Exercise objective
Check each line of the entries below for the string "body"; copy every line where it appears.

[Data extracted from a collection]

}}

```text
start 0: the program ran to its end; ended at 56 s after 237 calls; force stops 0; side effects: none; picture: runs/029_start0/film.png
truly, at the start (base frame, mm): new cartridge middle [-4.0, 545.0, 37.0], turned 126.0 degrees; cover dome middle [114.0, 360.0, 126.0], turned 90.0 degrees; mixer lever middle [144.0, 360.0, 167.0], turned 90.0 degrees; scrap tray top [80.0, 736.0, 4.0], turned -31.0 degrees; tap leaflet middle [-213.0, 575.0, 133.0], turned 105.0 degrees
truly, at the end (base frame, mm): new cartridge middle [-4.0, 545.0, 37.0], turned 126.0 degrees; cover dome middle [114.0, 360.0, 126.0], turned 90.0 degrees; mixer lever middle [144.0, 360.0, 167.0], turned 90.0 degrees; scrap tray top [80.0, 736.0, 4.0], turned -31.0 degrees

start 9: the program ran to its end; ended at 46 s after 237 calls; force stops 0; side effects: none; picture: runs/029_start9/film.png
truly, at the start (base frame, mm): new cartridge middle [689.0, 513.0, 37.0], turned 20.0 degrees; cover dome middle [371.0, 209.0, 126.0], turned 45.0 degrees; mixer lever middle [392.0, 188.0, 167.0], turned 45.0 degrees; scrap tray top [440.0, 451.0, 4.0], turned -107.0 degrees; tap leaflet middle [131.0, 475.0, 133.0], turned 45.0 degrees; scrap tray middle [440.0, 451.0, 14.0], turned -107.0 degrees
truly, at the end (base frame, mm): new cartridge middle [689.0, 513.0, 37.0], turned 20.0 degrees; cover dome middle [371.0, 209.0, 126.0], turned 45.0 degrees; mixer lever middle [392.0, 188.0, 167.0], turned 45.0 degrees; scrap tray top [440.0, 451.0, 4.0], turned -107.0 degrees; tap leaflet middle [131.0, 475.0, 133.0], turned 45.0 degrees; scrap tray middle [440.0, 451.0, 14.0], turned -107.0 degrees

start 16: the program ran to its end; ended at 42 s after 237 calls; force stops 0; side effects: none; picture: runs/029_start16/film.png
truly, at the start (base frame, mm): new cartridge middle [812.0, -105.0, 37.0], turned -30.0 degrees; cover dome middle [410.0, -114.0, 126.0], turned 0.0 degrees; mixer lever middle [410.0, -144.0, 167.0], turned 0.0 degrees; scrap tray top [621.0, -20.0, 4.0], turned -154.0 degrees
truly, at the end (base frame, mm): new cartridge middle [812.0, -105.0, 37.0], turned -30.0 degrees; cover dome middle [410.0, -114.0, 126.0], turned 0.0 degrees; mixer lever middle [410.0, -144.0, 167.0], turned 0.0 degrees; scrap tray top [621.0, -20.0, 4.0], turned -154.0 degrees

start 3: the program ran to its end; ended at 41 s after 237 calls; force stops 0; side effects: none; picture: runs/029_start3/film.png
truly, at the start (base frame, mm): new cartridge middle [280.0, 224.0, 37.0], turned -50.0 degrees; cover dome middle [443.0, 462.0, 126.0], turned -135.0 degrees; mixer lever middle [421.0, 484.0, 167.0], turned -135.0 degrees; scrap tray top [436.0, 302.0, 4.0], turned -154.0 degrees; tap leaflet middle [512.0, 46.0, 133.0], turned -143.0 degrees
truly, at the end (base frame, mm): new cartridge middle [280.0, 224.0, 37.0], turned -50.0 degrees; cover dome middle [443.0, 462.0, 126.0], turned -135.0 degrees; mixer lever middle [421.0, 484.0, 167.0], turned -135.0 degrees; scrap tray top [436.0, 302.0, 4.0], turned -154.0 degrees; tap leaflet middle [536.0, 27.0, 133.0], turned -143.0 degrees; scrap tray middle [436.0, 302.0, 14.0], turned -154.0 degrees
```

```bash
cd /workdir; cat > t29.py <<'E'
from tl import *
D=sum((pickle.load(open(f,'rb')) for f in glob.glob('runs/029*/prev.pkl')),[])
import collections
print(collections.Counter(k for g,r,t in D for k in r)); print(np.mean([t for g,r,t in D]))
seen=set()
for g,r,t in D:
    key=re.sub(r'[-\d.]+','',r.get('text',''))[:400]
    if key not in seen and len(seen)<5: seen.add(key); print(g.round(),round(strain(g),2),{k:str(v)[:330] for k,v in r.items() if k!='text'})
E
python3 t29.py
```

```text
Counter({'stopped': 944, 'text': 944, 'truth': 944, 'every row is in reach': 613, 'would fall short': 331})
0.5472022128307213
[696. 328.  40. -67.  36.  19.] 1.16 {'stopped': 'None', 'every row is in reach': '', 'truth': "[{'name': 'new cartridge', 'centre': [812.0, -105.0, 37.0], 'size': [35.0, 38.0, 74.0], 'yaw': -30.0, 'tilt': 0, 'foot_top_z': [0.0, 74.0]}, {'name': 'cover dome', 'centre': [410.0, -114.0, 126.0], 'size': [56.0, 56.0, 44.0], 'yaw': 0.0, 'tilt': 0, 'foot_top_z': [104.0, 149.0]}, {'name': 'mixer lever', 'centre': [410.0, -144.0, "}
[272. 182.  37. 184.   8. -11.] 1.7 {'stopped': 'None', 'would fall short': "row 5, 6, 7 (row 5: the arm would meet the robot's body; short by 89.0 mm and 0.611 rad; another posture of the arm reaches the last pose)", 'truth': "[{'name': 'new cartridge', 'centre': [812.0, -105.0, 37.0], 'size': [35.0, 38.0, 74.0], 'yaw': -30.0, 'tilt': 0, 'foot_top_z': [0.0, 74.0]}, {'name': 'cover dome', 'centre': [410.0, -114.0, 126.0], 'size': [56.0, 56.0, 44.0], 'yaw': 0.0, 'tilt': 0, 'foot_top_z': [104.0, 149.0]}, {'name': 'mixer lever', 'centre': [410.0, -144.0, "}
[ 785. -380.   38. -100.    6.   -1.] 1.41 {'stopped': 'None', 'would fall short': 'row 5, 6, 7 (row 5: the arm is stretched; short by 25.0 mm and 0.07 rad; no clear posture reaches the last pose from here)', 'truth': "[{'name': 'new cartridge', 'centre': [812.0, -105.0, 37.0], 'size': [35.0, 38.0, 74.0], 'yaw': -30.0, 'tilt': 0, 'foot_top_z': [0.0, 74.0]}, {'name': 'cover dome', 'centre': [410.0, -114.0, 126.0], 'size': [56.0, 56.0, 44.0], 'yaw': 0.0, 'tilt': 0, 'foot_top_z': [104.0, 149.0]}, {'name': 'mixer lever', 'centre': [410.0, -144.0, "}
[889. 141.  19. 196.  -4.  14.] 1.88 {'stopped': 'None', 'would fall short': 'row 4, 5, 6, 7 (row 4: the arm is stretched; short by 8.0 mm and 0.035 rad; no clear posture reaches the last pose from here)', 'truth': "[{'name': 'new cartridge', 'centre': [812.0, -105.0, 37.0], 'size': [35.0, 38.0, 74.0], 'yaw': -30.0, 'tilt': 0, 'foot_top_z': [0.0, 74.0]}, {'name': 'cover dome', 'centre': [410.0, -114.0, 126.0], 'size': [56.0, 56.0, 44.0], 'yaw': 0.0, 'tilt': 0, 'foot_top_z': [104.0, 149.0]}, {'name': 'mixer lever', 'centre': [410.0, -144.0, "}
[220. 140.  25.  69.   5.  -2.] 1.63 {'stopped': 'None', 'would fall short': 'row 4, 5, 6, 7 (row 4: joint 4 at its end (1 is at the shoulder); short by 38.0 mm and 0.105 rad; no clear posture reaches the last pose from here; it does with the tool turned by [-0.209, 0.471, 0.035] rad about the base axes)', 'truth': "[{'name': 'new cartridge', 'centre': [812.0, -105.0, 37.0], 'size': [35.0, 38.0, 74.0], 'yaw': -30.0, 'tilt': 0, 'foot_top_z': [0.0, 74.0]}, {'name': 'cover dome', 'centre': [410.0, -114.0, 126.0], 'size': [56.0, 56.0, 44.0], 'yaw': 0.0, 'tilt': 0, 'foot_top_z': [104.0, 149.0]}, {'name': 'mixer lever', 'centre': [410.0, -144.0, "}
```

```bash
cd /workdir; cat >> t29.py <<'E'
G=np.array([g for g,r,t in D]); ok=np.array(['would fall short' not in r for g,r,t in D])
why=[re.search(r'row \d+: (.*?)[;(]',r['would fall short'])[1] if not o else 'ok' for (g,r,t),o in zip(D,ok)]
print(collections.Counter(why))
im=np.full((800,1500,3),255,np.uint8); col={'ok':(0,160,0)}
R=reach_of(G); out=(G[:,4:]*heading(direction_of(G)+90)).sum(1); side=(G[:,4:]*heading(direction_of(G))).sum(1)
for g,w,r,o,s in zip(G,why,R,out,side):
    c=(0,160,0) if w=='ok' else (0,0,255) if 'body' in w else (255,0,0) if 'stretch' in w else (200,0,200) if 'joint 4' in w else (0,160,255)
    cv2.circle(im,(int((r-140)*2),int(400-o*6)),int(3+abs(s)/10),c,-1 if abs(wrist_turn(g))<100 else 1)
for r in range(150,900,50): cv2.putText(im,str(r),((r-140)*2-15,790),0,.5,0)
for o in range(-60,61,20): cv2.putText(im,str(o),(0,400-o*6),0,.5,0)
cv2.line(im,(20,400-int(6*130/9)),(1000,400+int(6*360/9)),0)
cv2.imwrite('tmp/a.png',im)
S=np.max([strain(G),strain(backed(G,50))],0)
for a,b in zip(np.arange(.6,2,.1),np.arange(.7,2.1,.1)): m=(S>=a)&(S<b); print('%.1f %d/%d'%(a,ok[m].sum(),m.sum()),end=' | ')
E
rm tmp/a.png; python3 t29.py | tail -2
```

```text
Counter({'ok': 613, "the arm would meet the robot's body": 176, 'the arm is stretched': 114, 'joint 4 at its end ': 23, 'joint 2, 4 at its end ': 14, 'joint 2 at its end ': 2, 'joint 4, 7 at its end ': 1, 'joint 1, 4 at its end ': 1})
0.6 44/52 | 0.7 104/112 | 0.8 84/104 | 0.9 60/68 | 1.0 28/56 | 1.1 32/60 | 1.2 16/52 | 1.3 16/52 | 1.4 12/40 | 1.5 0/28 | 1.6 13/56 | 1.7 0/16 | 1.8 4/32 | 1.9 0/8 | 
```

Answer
[272. 182.  37. 184.   8. -11.] 1.7 {'stopped': 'None', 'would fall short': "row 5, 6, 7 (row 5: the arm would meet the robot's body; short by 89.0 mm and 0.611 rad; another posture of the arm reaches the last pose)", 'truth': "[{'name': 'new cartridge', 'centre': [812.0, -105.0, 37.0], 'size': [35.0, 38.0, 74.0], 'yaw': -30.0, 'tilt': 0, 'foot_top_z': [0.0, 74.0]}, {'name': 'cover dome', 'centre': [410.0, -114.0, 126.0], 'size': [56.0, 56.0, 44.0], 'yaw': 0.0, 'tilt': 0, 'foot_top_z': [104.0, 149.0]}, {'name': 'mixer lever', 'centre': [410.0, -144.0, "}
    c=(0,160,0) if w=='ok' else (0,0,255) if 'body' in w else (255,0,0) if 'stretch' in w else (200,0,200) if 'joint 4' in w else (0,160,255)
Counter({'ok': 613, "the arm would meet the robot's body": 176, 'the arm is stretched': 114, 'joint 4 at its end ': 23, 'joint 2, 4 at its end ': 14, 'joint 2 at its end ': 2, 'joint 4, 7 at its end ': 1, 'joint 1, 4 at its end ': 1})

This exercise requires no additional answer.